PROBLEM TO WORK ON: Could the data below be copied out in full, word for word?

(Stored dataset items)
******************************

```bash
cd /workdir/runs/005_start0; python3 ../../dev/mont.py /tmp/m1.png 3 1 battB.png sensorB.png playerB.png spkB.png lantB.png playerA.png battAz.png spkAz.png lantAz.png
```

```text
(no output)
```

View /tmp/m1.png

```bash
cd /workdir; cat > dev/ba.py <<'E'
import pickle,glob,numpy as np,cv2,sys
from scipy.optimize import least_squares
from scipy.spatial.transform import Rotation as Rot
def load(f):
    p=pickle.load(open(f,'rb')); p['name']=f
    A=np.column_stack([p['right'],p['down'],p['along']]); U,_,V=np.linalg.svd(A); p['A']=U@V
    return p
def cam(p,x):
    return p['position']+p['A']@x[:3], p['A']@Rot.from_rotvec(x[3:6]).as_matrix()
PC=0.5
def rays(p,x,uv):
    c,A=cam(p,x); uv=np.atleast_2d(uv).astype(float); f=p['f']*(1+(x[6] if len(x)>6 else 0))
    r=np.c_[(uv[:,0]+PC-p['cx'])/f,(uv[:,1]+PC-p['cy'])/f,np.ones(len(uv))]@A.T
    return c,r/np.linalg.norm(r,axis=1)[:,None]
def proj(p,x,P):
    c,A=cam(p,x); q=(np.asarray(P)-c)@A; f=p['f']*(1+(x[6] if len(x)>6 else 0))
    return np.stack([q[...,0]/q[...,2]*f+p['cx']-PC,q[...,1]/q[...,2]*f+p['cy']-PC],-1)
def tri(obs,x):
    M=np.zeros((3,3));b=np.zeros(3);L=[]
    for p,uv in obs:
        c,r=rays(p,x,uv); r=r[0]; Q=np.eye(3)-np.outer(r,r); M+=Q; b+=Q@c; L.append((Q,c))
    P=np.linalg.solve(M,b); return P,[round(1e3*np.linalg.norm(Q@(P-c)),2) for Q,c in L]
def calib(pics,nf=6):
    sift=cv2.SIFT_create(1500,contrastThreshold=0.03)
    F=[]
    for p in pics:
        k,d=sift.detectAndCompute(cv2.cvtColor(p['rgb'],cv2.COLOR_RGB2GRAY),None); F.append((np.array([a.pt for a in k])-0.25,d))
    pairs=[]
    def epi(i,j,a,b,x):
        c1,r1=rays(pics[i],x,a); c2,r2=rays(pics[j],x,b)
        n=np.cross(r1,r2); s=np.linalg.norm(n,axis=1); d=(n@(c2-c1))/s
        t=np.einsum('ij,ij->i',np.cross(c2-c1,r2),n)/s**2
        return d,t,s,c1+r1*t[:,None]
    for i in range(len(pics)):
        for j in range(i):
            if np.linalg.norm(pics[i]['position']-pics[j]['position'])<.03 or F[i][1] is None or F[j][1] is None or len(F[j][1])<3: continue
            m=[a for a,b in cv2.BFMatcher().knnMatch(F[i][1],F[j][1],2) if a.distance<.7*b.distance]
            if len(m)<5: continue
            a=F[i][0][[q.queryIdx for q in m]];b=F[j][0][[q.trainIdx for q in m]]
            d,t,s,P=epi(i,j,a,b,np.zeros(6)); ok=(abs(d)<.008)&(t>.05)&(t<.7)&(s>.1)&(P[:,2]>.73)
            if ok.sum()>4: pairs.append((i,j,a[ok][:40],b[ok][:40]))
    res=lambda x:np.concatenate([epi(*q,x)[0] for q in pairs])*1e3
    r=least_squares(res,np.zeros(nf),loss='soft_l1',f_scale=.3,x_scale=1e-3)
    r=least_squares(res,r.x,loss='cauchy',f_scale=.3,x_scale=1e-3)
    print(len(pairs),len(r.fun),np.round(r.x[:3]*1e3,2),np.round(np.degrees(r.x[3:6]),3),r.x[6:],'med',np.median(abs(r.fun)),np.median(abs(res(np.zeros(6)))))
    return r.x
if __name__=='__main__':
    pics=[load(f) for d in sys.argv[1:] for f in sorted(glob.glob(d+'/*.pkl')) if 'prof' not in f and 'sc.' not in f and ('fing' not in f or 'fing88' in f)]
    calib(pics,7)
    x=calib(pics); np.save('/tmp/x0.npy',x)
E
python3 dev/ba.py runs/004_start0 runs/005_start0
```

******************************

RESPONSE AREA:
```bash
cd /workdir/runs/005_start0; python3 ../../dev/mont.py /tmp/m1.png 3 1 battB.png sensorB.png playerB.png spkB.png lantB.png playerA.png battAz.png spkAz.png lantAz.png
```

```text
(no output)
```

View /tmp/m1.png

```bash
cd /workdir; cat > dev/ba.py <<'E'
import pickle,glob,numpy as np,cv2,sys
from scipy.optimize import least_squares
from scipy.spatial.transform import Rotation as Rot
def load(f):
    p=pickle.load(open(f,'rb')); p['name']=f
    A=np.column_stack([p['right'],p['down'],p['along']]); U,_,V=np.linalg.svd(A); p['A']=U@V
    return p
def cam(p,x):
    return p['position']+p['A']@x[:3], p['A']@Rot.from_rotvec(x[3:6]).as_matrix()
PC=0.5
def rays(p,x,uv):
    c,A=cam(p,x); uv=np.atleast_2d(uv).astype(float); f=p['f']*(1+(x[6] if len(x)>6 else 0))
    r=np.c_[(uv[:,0]+PC-p['cx'])/f,(uv[:,1]+PC-p['cy'])/f,np.ones(len(uv))]@A.T
    return c,r/np.linalg.norm(r,axis=1)[:,None]
def proj(p,x,P):
    c,A=cam(p,x); q=(np.asarray(P)-c)@A; f=p['f']*(1+(x[6] if len(x)>6 else 0))
    return np.stack([q[...,0]/q[...,2]*f+p['cx']-PC,q[...,1]/q[...,2]*f+p['cy']-PC],-1)
def tri(obs,x):
    M=np.zeros((3,3));b=np.zeros(3);L=[]
    for p,uv in obs:
        c,r=rays(p,x,uv); r=r[0]; Q=np.eye(3)-np.outer(r,r); M+=Q; b+=Q@c; L.append((Q,c))
    P=np.linalg.solve(M,b); return P,[round(1e3*np.linalg.norm(Q@(P-c)),2) for Q,c in L]
def calib(pics,nf=6):
    sift=cv2.SIFT_create(1500,contrastThreshold=0.03)
    F=[]
    for p in pics:
        k,d=sift.detectAndCompute(cv2.cvtColor(p['rgb'],cv2.COLOR_RGB2GRAY),None); F.append((np.array([a.pt for a in k])-0.25,d))
    pairs=[]
    def epi(i,j,a,b,x):
        c1,r1=rays(pics[i],x,a); c2,r2=rays(pics[j],x,b)
        n=np.cross(r1,r2); s=np.linalg.norm(n,axis=1); d=(n@(c2-c1))/s
        t=np.einsum('ij,ij->i',np.cross(c2-c1,r2),n)/s**2
        return d,t,s,c1+r1*t[:,None]
    for i in range(len(pics)):
        for j in range(i):
            if np.linalg.norm(pics[i]['position']-pics[j]['position'])<.03 or F[i][1] is None or F[j][1] is None or len(F[j][1])<3: continue
            m=[a for a,b in cv2.BFMatcher().knnMatch(F[i][1],F[j][1],2) if a.distance<.7*b.distance]
            if len(m)<5: continue
            a=F[i][0][[q.queryIdx for q in m]];b=F[j][0][[q.trainIdx for q in m]]
            d,t,s,P=epi(i,j,a,b,np.zeros(6)); ok=(abs(d)<.008)&(t>.05)&(t<.7)&(s>.1)&(P[:,2]>.73)
            if ok.sum()>4: pairs.append((i,j,a[ok][:40],b[ok][:40]))
    res=lambda x:np.concatenate([epi(*q,x)[0] for q in pairs])*1e3
    r=least_squares(res,np.zeros(nf),loss='soft_l1',f_scale=.3,x_scale=1e-3)
    r=least_squares(res,r.x,loss='cauchy',f_scale=.3,x_scale=1e-3)
    print(len(pairs),len(r.fun),np.round(r.x[:3]*1e3,2),np.round(np.degrees(r.x[3:6]),3),r.x[6:],'med',np.median(abs(r.fun)),np.median(abs(res(np.zeros(6)))))
    return r.x
if __name__=='__main__':
    pics=[load(f) for d in sys.argv[1:] for f in sorted(glob.glob(d+'/*.pkl')) if 'prof' not in f and 'sc.' not in f and ('fing' not in f or 'fing88' in f)]
    calib(pics,7)
    x=calib(pics); np.save('/tmp/x0.npy',x)
E
python3 dev/ba.py runs/004_start0 runs/005_start0
```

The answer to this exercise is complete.